表情をゆがませ、吹き飛ばされた彼の名を呼びながらアイナが駆け寄ろうとしたが、それをロスが手で制した。彼女の目つきは鋭く、それに怯んだアイナはしぶしぶ足を止める。


「いっつぅ……。少しは手加減してくれ」


うめき声を上げながら、広場の向こう側に飛ばされたジークは、顔をしかめ不満を漏らしながら立ち上がった。彼が身につけている鎖帷子が、わずかに赤く発光している。それを確認したロスは、やはりと一つ頷く。


「ぎりぎりで防いだか。しかし、|それ(鎖帷子)にも練気が含まれているとはな。…中々、良品ではないか」


「いや、それほどでも」


ロスの称賛ーーといっても武具に対するだがーーを受け流し、ジークは吹き飛ばされても手放さなかった両手の剣を、再び構える。それにならい、ロスも構えをとるが、その表情には厳しさが含まれていた。

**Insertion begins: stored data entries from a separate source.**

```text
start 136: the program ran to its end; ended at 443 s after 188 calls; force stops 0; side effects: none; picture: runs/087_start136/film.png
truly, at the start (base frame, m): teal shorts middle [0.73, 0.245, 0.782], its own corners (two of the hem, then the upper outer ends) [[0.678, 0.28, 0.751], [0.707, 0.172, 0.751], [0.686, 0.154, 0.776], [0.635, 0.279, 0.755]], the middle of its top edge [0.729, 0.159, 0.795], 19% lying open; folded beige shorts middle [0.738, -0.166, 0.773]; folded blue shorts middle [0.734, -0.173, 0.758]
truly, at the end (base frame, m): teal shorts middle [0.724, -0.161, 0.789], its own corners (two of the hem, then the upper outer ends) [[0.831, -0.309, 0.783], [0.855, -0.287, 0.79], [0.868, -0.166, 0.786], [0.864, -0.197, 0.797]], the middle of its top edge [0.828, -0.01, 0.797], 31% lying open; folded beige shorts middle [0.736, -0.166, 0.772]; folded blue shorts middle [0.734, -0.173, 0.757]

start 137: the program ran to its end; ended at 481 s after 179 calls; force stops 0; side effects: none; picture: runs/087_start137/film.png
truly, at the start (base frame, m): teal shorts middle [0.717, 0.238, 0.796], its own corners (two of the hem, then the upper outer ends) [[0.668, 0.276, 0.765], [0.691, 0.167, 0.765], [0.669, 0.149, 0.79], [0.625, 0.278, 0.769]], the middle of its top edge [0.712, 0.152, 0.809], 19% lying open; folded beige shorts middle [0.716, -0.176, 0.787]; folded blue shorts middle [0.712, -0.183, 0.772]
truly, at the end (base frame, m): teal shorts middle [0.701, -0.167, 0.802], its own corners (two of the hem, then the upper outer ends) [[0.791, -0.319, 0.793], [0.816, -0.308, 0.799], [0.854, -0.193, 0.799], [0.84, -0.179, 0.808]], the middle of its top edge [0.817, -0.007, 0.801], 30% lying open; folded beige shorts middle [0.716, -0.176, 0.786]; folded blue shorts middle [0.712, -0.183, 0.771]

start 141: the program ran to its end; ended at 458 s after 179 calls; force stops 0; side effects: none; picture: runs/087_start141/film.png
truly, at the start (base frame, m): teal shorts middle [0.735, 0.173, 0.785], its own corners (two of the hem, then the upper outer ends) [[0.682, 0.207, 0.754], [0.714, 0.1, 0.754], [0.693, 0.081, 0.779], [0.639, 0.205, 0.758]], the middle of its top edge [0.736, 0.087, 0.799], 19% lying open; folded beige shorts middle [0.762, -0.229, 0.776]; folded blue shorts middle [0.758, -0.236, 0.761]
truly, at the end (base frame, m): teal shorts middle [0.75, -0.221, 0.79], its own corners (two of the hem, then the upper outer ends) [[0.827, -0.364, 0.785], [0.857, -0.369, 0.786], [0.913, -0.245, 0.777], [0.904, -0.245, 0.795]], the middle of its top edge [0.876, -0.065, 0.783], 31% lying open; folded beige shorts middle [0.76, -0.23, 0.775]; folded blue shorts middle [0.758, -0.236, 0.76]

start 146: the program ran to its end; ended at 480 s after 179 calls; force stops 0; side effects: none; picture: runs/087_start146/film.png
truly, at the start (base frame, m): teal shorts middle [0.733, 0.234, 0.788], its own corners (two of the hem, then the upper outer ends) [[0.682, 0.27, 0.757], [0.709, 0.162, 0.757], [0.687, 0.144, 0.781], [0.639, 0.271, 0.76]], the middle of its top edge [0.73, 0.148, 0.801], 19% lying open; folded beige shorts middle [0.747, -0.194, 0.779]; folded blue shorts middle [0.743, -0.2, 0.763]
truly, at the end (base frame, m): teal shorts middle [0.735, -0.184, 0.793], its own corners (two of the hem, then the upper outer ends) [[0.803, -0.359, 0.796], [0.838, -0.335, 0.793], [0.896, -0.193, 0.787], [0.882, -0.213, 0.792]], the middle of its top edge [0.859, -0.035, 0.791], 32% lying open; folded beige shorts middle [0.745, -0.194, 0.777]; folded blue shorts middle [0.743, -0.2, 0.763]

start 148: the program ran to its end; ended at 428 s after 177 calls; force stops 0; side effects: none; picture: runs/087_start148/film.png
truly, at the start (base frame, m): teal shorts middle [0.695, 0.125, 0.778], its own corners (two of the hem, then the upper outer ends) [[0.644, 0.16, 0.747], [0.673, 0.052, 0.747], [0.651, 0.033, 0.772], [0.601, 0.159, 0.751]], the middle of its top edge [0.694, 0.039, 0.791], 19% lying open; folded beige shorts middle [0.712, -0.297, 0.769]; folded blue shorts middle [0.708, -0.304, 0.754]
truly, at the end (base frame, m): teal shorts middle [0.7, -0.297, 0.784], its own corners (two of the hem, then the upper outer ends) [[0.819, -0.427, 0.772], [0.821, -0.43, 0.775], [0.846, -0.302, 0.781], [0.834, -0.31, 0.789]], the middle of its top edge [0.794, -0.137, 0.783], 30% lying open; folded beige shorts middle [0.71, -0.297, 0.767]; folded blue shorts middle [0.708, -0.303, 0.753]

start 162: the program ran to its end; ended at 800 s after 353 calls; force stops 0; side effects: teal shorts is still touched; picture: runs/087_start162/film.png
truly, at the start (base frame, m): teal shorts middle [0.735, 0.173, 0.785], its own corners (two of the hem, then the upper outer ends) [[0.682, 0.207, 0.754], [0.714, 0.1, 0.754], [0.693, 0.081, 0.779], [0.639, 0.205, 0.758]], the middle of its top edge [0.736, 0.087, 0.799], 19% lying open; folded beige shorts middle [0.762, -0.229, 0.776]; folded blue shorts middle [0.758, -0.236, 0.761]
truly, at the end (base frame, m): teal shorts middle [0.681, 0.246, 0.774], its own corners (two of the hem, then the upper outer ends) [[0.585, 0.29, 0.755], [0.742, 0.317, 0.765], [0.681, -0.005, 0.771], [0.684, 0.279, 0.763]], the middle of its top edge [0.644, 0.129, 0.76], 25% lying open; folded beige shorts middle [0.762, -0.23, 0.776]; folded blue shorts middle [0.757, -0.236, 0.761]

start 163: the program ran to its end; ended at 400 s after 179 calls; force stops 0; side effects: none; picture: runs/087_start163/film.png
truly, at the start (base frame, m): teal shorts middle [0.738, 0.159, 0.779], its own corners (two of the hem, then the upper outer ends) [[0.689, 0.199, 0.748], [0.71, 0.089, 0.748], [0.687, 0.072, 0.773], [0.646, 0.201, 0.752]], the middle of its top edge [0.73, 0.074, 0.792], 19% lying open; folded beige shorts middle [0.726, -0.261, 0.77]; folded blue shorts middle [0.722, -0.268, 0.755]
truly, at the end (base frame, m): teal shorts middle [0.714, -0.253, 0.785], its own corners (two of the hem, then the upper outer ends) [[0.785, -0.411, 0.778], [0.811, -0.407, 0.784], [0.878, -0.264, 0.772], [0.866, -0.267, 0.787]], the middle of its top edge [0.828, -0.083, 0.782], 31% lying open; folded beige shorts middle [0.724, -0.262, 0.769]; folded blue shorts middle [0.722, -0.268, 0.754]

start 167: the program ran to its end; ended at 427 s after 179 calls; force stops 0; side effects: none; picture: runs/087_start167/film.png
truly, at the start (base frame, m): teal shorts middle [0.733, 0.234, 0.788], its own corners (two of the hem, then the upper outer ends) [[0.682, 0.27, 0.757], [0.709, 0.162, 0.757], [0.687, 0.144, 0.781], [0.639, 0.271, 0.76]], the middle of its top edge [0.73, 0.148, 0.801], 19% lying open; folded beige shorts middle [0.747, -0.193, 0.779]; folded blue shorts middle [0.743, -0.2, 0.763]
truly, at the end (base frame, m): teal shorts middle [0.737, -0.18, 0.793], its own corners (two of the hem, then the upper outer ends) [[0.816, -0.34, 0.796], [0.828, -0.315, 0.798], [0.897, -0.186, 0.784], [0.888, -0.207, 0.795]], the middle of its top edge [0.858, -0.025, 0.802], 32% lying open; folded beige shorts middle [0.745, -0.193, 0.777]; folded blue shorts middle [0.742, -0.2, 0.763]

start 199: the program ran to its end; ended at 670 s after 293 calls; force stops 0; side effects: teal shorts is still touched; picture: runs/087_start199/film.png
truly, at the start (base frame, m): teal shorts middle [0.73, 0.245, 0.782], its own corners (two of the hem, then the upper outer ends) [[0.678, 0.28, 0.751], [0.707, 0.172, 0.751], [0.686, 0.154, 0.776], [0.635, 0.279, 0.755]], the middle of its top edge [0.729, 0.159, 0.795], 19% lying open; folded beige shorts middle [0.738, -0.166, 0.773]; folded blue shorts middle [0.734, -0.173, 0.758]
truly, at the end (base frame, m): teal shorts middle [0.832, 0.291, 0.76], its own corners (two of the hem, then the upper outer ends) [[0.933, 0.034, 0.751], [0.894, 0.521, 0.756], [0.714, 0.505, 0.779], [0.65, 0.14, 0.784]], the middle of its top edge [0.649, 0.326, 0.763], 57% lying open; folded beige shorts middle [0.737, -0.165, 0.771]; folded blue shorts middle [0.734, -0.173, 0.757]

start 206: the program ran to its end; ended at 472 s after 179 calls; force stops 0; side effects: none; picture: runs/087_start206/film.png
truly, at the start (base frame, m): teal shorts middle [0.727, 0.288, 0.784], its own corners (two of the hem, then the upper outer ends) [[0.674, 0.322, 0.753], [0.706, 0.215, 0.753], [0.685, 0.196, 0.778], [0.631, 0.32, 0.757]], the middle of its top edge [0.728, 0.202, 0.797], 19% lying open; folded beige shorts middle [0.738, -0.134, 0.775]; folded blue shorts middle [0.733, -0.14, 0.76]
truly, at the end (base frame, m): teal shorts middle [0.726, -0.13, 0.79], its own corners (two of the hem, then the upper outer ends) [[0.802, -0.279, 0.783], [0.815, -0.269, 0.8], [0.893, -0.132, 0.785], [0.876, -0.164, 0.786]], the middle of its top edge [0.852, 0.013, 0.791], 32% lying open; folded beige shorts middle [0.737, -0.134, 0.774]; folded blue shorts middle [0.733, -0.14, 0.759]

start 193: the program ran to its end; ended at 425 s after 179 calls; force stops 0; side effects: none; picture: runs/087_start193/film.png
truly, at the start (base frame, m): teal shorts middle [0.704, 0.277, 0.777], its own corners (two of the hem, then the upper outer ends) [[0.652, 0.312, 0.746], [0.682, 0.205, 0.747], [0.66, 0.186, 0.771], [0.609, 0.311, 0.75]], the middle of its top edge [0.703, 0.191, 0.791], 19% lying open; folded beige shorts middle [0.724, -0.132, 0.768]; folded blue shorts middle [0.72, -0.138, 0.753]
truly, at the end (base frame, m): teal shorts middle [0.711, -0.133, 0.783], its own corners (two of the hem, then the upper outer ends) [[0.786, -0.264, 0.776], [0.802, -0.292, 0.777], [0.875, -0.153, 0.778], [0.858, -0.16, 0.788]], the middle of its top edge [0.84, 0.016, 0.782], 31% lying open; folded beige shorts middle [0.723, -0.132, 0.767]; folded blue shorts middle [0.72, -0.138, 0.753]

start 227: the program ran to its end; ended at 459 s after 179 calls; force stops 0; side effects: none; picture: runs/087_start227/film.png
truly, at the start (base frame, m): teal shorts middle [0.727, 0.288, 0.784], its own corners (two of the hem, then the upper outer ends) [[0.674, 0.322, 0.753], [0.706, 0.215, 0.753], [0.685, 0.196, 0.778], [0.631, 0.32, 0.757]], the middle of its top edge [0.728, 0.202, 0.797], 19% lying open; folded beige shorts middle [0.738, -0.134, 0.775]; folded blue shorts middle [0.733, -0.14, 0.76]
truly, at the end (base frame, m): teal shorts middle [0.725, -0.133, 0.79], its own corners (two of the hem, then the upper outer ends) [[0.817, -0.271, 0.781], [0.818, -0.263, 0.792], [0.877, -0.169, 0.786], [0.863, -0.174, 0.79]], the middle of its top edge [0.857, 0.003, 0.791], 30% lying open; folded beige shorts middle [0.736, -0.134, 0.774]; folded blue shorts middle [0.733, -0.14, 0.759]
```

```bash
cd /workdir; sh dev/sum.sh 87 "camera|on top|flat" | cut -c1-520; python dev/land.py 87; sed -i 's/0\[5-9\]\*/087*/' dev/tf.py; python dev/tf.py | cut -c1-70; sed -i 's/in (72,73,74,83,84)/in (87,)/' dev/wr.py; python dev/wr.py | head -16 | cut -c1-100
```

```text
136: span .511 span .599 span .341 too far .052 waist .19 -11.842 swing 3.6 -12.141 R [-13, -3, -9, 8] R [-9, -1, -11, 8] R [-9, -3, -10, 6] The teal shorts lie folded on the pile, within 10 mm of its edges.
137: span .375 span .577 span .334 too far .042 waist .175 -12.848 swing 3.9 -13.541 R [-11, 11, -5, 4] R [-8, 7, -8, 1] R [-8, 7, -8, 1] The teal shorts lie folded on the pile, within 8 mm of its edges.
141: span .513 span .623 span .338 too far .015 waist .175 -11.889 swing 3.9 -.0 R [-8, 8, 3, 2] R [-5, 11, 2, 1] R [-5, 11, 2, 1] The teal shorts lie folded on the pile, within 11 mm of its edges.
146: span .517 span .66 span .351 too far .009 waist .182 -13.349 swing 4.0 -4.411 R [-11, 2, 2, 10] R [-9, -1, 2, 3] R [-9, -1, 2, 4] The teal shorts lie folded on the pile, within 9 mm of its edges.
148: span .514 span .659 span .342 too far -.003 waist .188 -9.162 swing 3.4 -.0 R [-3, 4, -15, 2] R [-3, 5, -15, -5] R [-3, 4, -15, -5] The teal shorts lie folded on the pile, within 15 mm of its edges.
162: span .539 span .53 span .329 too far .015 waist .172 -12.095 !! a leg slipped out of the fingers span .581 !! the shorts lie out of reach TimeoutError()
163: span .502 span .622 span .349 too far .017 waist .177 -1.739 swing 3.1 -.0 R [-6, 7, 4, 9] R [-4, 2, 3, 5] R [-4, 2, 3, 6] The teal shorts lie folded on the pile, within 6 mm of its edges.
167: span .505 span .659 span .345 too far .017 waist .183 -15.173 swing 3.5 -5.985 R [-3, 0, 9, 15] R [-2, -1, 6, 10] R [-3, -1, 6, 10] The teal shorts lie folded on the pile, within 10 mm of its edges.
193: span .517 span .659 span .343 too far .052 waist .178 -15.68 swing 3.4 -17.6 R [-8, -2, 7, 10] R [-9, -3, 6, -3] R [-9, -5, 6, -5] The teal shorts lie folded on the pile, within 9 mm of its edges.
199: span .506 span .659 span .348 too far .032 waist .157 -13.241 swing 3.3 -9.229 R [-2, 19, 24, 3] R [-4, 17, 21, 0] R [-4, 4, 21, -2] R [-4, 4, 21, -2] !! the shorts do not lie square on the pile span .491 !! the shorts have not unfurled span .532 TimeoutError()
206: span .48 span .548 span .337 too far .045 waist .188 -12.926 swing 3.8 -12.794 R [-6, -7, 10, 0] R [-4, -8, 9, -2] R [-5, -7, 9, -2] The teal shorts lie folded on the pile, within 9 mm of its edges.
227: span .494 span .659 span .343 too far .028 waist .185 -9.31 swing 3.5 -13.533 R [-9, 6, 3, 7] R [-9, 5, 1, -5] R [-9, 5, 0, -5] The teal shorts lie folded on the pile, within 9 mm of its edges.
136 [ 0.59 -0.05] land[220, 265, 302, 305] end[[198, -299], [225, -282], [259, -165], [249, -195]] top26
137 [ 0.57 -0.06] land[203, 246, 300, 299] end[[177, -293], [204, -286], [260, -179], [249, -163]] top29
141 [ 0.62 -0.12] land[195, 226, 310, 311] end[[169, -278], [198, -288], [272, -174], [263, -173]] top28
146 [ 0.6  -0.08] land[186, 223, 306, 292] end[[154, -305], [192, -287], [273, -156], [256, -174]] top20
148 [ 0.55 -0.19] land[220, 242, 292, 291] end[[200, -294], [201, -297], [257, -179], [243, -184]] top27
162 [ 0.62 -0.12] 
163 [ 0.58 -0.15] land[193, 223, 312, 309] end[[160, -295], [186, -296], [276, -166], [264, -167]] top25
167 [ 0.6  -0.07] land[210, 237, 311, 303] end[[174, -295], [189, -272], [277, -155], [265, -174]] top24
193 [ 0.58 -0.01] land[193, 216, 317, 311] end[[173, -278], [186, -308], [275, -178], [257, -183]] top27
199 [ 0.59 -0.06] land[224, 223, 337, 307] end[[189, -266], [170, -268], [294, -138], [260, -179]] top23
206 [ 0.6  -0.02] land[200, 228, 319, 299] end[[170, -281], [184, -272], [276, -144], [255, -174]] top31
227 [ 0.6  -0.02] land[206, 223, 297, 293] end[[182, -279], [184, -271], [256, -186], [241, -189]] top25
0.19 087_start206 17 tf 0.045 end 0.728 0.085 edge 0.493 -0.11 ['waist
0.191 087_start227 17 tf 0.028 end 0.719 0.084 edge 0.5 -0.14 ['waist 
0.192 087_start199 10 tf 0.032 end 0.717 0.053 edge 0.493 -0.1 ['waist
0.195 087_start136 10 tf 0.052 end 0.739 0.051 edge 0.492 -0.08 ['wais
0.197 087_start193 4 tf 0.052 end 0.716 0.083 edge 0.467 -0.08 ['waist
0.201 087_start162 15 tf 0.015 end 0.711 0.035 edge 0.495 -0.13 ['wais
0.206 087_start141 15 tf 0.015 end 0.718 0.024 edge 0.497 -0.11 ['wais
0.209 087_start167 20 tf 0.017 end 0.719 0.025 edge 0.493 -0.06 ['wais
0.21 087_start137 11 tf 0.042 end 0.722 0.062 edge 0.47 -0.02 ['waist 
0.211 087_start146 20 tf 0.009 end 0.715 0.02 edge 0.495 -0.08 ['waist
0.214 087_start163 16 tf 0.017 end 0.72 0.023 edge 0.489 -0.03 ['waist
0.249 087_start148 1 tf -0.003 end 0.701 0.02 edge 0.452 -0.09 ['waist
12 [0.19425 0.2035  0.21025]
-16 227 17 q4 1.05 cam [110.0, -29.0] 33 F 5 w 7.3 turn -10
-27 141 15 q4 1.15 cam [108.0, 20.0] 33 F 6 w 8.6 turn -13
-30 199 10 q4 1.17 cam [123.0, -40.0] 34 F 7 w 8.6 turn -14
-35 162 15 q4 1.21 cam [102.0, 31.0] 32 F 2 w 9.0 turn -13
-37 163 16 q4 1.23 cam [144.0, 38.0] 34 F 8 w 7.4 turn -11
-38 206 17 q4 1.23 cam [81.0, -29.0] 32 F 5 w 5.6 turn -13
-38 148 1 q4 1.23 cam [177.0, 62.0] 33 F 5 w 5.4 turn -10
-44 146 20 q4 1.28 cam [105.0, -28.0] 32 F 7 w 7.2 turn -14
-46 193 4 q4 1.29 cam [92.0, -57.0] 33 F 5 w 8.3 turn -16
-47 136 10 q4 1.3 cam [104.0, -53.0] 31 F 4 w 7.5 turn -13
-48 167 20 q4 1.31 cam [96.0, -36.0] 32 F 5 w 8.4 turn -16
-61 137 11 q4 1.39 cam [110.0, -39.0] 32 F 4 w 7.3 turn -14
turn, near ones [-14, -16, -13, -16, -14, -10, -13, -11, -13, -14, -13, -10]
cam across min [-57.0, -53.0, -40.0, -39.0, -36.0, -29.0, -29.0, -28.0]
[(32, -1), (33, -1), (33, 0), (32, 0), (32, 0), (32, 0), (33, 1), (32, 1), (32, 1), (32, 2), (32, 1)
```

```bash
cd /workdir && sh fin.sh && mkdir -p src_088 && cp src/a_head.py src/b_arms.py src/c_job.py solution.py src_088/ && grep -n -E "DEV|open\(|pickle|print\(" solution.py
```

先ほどの練気を使った攻撃。非常時の時に残しておくことを考えると、あの一撃で細剣に蓄えられている練気が少々心持たなくなった。対する相手は、双剣にある練気は一度も使っていない。武器の性能の差が露わになっていた。


しかし、そんな状況においても、ロスは諦めなかった。むしろ、その状況故に、自他共に認める負けず嫌いの性分が、彼女の戦意を高めていく。


一方ジークは、彼女の突きの一撃に無視できないダメージを食らっていた。鎖帷子の形状上、突きには効果が薄い上に、衝撃までは温和してくれないのだ。表情からそんなことは読み取れないが、こめかみから頬にかけて一筋の汗が流れる。


この体の状態では、長期戦は不利になると考え、意識を集中させる。とたん、右の剣が青く、左の剣は赤く発光し始めた。新しくした左の剣の、練気の色合いは確認していなかったが、使われている鉱石が、鎧の物と同じである。何となく、赤になるだろうと予想はしていた。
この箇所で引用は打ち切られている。